01.04.2016
La Corte di
Cassazione, con recente sentenza n. 5720 del 23 marzo 2016, ha finalmente
chiarito in modo inequivocabile la portata dell’art. 90, comma 8°, della legge 27.12.2002,
n. 289, in tema di erogazioni liberali a favore di associazioni/società
sportive dilettantistiche, affermando che i contributi in danaro a loro favore
sono interamente deducibili in quanto costituenti spese di pubblicità, e non di
sponsorizzazione, come del resto stabilito dalla norma.
La S.C. in
motivazione osserva che: “in generale, ai sensi dell’art. 108 del TUIR,
costituiscono spese di rappresentanza quelle affrontate per iniziative volte ad
accrescere il prestigio e l’immagine dell’impresa ed a potenziarne le
possibilità di sviluppo, mentre vanno qualificate come spese pubblicitarie o di
propaganda quelle erogate per la realizzazione di iniziative tendenti,
prevalentemente anche se non esclusivamente, alla pubblicizzazione di prodotti,
marchi e servizi, o comunque dell’attività svolta. Pertanto, di norma, le spese
di sponsorizzazione costituiscono spese di rappresentanza, deducibili nei
limiti della norma menzionata, ove il contribuente non provi che all’attività
sponsorizzata sia riconducibile una diretta aspettativa di ritorno commerciale
(Cass. n. 3433 del 2012; conf. n. 10914 del 2015 e n. 27482 del 2014). Dunque,
di solito, laddove non vi sia alcun nesso tra l’attività sponsorizzata e quella
posta in essere dallo sponsor, le relative spese non possono essere considerate
di pubblicità, e come tali integralmente deducibili, ma devono ritenersi spese
di rappresentanza soggette ai limiti previsti dall’art. 108 del TUIR e dalle
disposizioni secondarie attuative (es. ora quelle del D.M. 19 novembre 2008).

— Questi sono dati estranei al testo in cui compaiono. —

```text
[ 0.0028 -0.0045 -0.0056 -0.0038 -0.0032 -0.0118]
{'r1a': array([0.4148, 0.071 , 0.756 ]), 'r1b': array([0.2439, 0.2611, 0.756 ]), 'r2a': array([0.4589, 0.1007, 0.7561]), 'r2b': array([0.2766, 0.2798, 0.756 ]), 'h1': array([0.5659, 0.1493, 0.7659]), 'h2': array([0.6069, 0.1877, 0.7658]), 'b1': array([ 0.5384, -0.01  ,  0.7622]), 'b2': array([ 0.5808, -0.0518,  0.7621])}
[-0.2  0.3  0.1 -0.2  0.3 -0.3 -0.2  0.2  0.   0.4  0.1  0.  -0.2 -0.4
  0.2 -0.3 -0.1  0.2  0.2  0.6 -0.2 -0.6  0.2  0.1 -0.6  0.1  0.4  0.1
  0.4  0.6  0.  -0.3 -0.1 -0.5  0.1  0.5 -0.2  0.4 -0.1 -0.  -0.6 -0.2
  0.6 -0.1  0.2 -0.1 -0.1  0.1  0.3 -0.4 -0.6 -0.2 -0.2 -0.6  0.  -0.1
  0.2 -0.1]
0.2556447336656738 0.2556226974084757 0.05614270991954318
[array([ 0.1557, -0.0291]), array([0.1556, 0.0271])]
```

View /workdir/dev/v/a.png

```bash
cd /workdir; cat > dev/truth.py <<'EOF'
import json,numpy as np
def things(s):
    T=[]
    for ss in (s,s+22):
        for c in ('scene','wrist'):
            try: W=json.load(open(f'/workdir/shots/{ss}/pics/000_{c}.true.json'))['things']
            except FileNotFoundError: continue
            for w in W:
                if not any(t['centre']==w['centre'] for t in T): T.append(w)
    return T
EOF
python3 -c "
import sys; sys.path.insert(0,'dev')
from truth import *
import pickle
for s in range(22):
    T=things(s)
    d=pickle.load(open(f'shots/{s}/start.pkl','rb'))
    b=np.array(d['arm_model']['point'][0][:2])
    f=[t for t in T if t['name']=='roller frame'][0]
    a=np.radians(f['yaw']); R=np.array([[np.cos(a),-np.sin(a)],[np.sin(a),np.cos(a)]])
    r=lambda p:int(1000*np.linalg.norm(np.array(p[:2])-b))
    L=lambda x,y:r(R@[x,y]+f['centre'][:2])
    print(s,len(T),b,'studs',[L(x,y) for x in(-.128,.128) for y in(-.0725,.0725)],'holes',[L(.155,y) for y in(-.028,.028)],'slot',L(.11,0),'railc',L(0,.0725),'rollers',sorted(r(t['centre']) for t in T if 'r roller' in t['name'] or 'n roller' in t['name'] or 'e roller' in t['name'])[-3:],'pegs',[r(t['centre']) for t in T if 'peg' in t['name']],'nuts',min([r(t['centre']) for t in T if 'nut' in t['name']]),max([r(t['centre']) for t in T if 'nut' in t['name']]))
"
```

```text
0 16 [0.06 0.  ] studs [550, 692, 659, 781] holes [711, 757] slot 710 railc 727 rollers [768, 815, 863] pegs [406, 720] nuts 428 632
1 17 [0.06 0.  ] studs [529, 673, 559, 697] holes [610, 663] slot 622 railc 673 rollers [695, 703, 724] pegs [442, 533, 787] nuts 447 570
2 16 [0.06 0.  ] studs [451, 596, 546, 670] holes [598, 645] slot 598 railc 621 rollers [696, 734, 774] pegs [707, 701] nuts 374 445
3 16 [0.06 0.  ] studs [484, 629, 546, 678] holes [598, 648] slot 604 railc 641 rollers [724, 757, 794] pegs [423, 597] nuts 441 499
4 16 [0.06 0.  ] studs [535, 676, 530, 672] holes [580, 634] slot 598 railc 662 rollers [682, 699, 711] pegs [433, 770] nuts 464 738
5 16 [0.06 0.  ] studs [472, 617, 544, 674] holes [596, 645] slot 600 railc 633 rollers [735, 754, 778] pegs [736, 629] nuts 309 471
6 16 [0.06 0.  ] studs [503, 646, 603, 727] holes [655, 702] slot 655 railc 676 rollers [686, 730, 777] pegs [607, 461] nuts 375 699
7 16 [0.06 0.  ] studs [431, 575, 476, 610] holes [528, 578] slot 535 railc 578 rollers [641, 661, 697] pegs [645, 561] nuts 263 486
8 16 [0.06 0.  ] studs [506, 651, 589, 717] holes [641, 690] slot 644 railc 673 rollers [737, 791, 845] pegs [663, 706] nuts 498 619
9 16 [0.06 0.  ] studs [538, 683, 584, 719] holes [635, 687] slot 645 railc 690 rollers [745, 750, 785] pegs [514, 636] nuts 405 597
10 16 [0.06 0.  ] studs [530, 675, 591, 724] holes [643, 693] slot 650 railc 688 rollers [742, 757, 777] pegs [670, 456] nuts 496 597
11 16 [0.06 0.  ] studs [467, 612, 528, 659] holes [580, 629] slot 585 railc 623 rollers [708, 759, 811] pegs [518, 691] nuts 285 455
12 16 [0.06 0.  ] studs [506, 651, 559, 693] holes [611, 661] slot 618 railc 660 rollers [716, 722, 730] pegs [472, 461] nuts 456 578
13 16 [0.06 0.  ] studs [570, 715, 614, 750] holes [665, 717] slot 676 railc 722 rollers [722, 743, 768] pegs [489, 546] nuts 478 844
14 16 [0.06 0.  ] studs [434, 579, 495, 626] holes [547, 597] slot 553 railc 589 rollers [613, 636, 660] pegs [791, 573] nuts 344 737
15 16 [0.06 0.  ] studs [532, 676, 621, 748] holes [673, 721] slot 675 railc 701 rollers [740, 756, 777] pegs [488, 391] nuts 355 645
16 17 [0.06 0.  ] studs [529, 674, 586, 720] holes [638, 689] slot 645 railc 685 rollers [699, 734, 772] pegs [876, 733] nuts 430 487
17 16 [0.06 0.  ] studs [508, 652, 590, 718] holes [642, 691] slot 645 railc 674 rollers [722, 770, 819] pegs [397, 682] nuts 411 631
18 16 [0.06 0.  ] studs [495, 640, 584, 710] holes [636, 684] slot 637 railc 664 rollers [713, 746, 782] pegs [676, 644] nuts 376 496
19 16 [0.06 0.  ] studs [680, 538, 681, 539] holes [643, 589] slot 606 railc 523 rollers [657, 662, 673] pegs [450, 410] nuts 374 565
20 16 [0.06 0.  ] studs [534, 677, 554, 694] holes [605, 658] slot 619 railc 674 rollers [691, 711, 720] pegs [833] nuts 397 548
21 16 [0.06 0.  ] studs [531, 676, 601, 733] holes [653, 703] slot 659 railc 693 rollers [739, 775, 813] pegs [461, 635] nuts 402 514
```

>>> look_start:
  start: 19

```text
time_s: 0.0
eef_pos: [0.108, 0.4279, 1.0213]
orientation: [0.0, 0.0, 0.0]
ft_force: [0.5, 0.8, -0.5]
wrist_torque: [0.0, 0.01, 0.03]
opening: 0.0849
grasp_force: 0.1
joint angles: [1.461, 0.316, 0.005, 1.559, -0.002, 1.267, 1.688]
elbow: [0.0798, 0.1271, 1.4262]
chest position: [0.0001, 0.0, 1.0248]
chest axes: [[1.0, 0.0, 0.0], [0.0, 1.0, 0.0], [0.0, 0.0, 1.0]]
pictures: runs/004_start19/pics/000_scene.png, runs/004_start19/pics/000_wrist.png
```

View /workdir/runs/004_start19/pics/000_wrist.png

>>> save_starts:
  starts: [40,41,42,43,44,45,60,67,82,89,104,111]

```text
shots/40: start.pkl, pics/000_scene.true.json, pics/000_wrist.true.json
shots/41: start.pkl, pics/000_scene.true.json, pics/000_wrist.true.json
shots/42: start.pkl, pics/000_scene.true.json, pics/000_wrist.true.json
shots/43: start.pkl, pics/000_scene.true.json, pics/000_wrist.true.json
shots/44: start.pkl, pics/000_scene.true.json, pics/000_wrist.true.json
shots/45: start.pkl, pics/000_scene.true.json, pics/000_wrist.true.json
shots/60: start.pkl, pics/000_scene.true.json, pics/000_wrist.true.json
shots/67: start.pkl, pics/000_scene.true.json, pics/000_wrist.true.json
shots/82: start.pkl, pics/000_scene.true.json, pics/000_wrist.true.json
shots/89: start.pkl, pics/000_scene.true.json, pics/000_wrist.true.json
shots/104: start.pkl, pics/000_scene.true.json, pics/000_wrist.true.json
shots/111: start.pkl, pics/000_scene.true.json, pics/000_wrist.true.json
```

Per la dottrina, invece, una peculiare esimente alla normativa ed alla
giurisprudenza sin qui esaminata è prevista dagli enunciati dell’art. 90, comma
8, della legge finanziaria 2003 laddove il corrispettivo in denaro o in natura
in favore di compagini sportive dilettantistiche costituisce, per il soggetto
erogante, fino ad un importo annuo complessivamente non superiore a
duecentomila euro, spesa di pubblicità volta alla promozione dell’immagine o
dei prodotti del soggetto erogante mediante una specifica attività del
beneficiario, ai sensi dell’art. 108, comma 2, del TUIR (già art. 74)”.
Ciò premesso,
la Corte, aderendo all’orientamento dottrinario, chiarisce che tali elargizioni
devono a tutti gli effetti considerarsi quali spese di pubblicità e, pertanto,
la loro deducibilità prescinde da un eventuale ritorno in termini economici da
parte del soggetto erogante.
Appare chiaro
che la conseguenza di tale statuizione consiste nel fatto che la sussistenza o
meno di un effettivo vantaggio del soggetto erogante non potrà più essere in
alcun modo oggetto di indagine da parte dell’Amministrazione Finanziaria ai
fini del riconoscimento della deducibilità della spesa.
Per essere
deducibili, è sufficiente che tali somme siano corrisposte per la realizzazione
di iniziative finalizzate alla promozione di prodotti o servizi offerti
dall’azienda erogante, o anche ai fini della mera pubblicizzazione del marchio
e/o dell’attività svolta.
Ai fini della
deducibilità è dunque necessario e sufficiente che ricorrano i seguenti
presupposti:
1) che le somme
erogate siano finalizzate alla promozione dell’azienda erogante (beni, servizi,
marchi, attività e comunque immagine);
2) che il
soggetto percipiente rientri nell’ambito delle “società, associazioni sportive
dilettantistiche e fondazioni costituite da istituzioni scolastiche, nonché di
associazioni sportive scolastiche che svolgono attività nei settori giovanili
riconosciuta dalle Federazioni sportive nazionali o da enti di promozione
sportiva” (art. 90, comma 8, della legge 289/2002);
3) che la somma
erogata rientri nei limiti di legge (200.000 euro) e sia ovviamente
proporzionata alle concrete circostanze;
4) che la
ssd/asd percipiente utilizzi dette somme (almeno prevalentemente) per la
realizzazione di iniziative intese alla effettiva promozione di
marchio/beni/servizi/immagine dell’azienda erogante;
5) che la ssd/asd percipiente sia riconosciuta da una Federazione Sportiva nazionale o da un Ente di Promozione Sportiva.